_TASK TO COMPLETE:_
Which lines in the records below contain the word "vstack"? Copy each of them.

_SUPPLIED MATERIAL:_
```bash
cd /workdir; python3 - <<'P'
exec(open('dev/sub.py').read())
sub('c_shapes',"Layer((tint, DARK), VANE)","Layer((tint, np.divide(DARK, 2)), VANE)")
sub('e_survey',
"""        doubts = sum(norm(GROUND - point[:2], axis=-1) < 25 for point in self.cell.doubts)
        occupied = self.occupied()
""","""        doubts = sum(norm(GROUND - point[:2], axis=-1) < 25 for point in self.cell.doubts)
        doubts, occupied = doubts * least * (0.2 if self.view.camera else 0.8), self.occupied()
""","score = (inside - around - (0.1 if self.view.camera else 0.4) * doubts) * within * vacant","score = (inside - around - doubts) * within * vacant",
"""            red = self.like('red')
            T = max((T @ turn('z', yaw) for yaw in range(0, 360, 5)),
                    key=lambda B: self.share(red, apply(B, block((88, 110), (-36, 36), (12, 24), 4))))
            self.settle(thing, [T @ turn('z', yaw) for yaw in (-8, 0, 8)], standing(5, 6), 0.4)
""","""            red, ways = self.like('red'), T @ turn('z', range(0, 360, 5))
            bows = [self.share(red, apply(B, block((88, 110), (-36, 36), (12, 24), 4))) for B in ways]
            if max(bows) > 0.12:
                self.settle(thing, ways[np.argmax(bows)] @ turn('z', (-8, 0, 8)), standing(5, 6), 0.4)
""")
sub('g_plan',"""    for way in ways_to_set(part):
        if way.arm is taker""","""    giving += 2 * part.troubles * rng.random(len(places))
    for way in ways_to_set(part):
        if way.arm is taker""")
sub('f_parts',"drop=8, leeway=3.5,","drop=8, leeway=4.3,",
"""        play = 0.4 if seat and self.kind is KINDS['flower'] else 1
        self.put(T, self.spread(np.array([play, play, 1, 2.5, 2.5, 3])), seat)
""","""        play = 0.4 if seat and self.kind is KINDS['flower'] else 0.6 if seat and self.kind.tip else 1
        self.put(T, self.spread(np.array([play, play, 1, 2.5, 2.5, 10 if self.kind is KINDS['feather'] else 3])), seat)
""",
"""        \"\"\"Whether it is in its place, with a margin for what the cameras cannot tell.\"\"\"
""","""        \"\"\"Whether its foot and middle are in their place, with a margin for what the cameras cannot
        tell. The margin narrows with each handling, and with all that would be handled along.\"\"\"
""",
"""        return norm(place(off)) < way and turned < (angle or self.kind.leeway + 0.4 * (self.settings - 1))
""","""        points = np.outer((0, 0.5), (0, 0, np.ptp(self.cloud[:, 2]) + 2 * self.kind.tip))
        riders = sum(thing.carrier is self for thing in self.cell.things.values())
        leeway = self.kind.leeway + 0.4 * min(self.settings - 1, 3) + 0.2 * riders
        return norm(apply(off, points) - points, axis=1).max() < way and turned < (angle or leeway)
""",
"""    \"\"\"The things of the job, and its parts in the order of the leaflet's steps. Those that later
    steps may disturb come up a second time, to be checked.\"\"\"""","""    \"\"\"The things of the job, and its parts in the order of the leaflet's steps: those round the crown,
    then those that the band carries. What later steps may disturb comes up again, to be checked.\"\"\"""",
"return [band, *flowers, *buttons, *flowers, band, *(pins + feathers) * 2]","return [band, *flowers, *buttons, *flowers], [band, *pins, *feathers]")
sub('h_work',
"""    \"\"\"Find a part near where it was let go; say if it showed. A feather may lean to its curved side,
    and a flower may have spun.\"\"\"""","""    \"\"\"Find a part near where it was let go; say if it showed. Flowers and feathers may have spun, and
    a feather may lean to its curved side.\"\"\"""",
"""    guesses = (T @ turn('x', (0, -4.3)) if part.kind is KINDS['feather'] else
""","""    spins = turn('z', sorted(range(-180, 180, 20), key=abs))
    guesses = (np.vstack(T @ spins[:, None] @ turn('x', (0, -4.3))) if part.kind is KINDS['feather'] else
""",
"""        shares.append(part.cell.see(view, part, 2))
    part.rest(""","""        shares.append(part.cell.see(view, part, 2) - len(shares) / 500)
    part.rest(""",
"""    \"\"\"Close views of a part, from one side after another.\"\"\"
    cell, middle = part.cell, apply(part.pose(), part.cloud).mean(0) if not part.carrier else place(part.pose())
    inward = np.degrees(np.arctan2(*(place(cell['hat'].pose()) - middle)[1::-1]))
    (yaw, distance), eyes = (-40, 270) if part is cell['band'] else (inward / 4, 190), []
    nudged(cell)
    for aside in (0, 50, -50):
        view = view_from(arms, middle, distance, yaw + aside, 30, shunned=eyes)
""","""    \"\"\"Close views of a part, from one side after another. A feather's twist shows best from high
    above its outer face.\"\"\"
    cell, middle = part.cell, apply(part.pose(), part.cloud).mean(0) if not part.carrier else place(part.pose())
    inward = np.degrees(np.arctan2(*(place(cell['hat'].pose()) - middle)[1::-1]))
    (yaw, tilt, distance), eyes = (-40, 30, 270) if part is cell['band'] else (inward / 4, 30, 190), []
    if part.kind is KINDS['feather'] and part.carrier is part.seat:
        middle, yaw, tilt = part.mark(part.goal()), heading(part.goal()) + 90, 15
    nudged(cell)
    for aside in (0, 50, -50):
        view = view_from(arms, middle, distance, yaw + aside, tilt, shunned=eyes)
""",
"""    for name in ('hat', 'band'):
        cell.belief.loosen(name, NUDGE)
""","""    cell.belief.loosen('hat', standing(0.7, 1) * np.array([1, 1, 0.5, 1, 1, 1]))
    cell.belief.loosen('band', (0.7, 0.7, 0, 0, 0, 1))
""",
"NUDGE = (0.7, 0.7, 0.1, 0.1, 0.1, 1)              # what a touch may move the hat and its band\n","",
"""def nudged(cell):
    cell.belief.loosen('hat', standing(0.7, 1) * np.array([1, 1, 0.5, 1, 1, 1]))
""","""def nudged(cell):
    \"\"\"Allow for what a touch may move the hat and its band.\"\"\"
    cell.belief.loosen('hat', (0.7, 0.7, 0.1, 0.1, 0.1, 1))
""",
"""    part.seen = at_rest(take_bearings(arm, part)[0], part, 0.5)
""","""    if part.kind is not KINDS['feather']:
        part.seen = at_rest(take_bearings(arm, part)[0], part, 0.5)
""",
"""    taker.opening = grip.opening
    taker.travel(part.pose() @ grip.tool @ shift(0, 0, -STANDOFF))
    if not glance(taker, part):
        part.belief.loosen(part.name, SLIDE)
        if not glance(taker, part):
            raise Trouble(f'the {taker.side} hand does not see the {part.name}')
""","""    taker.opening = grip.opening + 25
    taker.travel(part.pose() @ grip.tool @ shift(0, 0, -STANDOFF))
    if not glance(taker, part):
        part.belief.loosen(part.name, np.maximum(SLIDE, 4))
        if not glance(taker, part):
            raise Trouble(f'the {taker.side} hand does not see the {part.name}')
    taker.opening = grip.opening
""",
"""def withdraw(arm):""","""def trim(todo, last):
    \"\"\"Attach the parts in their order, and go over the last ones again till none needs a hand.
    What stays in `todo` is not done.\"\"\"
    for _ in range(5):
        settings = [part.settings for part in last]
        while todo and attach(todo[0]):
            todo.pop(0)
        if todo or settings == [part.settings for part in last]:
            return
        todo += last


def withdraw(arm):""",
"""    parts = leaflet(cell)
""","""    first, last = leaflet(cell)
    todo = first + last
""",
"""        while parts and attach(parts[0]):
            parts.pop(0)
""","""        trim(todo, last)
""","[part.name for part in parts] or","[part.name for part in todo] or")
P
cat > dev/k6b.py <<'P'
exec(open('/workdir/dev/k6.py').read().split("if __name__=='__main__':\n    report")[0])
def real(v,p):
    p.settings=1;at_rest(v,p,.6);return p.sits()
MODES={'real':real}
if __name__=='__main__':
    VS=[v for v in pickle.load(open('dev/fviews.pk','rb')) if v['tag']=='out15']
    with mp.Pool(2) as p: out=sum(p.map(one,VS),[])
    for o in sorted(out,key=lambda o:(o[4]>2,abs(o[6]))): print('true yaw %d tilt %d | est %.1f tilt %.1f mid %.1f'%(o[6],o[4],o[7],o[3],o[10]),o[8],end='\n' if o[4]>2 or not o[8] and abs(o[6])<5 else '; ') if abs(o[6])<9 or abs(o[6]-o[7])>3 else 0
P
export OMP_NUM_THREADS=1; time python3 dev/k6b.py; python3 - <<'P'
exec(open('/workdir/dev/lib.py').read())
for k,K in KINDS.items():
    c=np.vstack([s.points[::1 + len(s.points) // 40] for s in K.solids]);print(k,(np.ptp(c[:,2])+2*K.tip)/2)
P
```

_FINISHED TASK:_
    guesses = (np.vstack(T @ spins[:, None] @ turn('x', (0, -4.3))) if part.kind is KINDS['feather'] else
    c=np.vstack([s.points[::1 + len(s.points) // 40] for s in K.solids]);print(k,(np.ptp(c[:,2])+2*K.tip)/2)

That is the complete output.